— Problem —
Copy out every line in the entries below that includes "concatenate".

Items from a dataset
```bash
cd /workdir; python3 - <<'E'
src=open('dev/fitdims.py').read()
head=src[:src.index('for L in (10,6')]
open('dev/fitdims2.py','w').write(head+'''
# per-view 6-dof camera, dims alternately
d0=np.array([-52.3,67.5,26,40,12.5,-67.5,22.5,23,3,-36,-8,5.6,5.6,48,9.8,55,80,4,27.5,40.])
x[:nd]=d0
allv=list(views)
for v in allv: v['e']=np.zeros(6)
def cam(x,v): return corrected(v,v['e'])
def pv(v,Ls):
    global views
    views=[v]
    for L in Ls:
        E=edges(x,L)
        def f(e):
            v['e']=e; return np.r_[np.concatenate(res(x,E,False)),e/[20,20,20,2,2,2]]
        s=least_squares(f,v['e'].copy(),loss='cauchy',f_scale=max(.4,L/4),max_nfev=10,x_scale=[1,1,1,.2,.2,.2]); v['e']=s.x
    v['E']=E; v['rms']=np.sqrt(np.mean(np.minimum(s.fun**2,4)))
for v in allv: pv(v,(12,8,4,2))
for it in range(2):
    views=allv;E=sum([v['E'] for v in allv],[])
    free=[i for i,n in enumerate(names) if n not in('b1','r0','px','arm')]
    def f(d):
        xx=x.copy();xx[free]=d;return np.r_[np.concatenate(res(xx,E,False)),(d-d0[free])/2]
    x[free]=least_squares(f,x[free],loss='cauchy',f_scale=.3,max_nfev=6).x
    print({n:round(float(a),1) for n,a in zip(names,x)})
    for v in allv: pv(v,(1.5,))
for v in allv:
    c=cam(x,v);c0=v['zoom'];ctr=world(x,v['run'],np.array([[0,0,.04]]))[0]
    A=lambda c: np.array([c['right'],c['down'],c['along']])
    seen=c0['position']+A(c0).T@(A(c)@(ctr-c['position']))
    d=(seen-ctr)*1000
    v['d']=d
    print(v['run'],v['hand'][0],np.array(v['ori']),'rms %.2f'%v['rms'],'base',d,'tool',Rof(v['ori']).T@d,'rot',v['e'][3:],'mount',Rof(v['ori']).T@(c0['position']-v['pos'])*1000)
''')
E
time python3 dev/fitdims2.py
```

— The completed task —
            v['e']=e; return np.r_[np.concatenate(res(x,E,False)),e/[20,20,20,2,2,2]]
        xx=x.copy();xx[free]=d;return np.r_[np.concatenate(res(xx,E,False)),(d-d0[free])/2]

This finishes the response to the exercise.